Back when the first browsers came out, there were far fewer APIs to implement. It was a simpler time. And over the years the browser grew in sophistication and the specifications increased in a delicate dance of evolution.
We have three major engines right now: WebKit/Blink (Safari, Opera, Samsung, Chrome), Gecko (@firefox), and EdgeHTML (Edge). Each is very different and has different strengths and weaknesses. Each could pull the Web in a different direction alone.
To generalize using trade names: Firefox has a multithreaded processing rendering for blazing fast graphics. Edge has the least abstraction from the operating system, giving it more direct access to resources. And Chrome has the most web developers testing for it.
It is hard to imagine any one entity justifying the hours and expense it would take to spin up a browser engine from scratch today. Even these three are evolutions of engines that were there at the start of the Internet. They’ve evolved piecemeal alongside us, our needs.
These are the three browser engines we have. We are unlikely to get any brand new bloodlines in the foreseeable future. This is it.
If we lose one of those browser engines, we lose the lineage, every permutation of that engine that would follow, the unique takes on the web it could allow for.

And it’s not likely to be replaced.
Imagine a planet populated only by hummingbirds, salmon, and horses. Say all the hummingbirds and horses died out. Maybe one day salmon would evolve into something that could walk on land, but they’d be a far cry from a horse and farther still from a hummingbird. It’d be a wait.
I genuinely do not like the idea of pruning the great family tree of browsers (or collection of bushes as it were) down to a single branch. It smacks of monoculture, which is a fragile thing.
Develop in more than one browser.
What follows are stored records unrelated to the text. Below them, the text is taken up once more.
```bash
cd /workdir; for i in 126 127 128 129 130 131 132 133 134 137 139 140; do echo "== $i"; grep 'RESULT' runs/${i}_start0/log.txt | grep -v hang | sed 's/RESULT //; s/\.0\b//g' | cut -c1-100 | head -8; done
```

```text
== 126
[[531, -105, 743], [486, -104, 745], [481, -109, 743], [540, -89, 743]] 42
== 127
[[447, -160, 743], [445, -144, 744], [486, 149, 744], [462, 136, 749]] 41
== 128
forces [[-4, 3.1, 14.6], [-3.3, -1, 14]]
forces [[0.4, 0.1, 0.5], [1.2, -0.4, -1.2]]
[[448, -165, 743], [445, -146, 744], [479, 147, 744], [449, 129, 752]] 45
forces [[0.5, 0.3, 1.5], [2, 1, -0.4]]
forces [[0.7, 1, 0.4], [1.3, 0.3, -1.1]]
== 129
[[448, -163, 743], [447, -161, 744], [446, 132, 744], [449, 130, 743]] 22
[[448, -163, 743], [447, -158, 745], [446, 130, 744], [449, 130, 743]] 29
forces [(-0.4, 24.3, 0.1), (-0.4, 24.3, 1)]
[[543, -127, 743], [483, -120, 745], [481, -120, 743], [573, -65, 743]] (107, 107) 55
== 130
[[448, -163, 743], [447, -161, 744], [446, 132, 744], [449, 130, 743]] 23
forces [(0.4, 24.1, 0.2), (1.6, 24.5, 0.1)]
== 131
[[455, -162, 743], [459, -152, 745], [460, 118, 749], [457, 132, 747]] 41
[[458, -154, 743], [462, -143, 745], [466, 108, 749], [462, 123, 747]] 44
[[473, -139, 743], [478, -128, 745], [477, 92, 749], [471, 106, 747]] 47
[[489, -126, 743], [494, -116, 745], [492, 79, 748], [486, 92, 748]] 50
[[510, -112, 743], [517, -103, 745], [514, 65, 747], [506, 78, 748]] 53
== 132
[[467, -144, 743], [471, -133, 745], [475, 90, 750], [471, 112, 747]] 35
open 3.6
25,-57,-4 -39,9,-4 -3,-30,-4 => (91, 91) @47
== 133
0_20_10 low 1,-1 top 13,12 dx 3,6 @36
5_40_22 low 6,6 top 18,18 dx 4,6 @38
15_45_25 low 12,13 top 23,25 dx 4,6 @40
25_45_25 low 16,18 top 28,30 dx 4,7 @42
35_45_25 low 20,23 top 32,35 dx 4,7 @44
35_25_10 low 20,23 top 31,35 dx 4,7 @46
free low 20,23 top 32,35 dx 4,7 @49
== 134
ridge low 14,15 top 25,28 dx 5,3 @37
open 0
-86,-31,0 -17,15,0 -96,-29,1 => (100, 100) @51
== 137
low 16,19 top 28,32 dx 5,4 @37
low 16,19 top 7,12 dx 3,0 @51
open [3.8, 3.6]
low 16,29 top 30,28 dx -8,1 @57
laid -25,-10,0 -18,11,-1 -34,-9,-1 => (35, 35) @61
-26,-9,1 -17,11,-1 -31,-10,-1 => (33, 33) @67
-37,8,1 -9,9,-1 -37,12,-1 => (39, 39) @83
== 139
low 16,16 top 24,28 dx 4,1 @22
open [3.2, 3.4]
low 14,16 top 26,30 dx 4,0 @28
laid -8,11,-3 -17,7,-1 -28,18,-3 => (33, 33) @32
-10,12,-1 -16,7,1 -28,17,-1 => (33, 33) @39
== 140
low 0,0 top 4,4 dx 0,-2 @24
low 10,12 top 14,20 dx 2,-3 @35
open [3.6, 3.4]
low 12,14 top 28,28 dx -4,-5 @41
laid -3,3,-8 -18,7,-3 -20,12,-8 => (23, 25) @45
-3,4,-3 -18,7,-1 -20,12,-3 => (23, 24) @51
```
Test in more than one browser. Use more than one browser.

You are both consumer and producer. You have a say in how the future plays out.
Thanks for listening. I never did turn this into a proper post. (I got too tangled up illustrating the horses, hummingbirds, and salmon!)
PS: We already lost a browser engine bloodline when Opera moved to Blink.

Three left.
I just want to remind folks of the time when Microsoft bailed out Apple as it was about to sink. What would personal computers be like today if we’d only had Linux and Windows left standing?
Well, I didn’t expect this to blow up like it did! Thank you for all the conversations and RTs!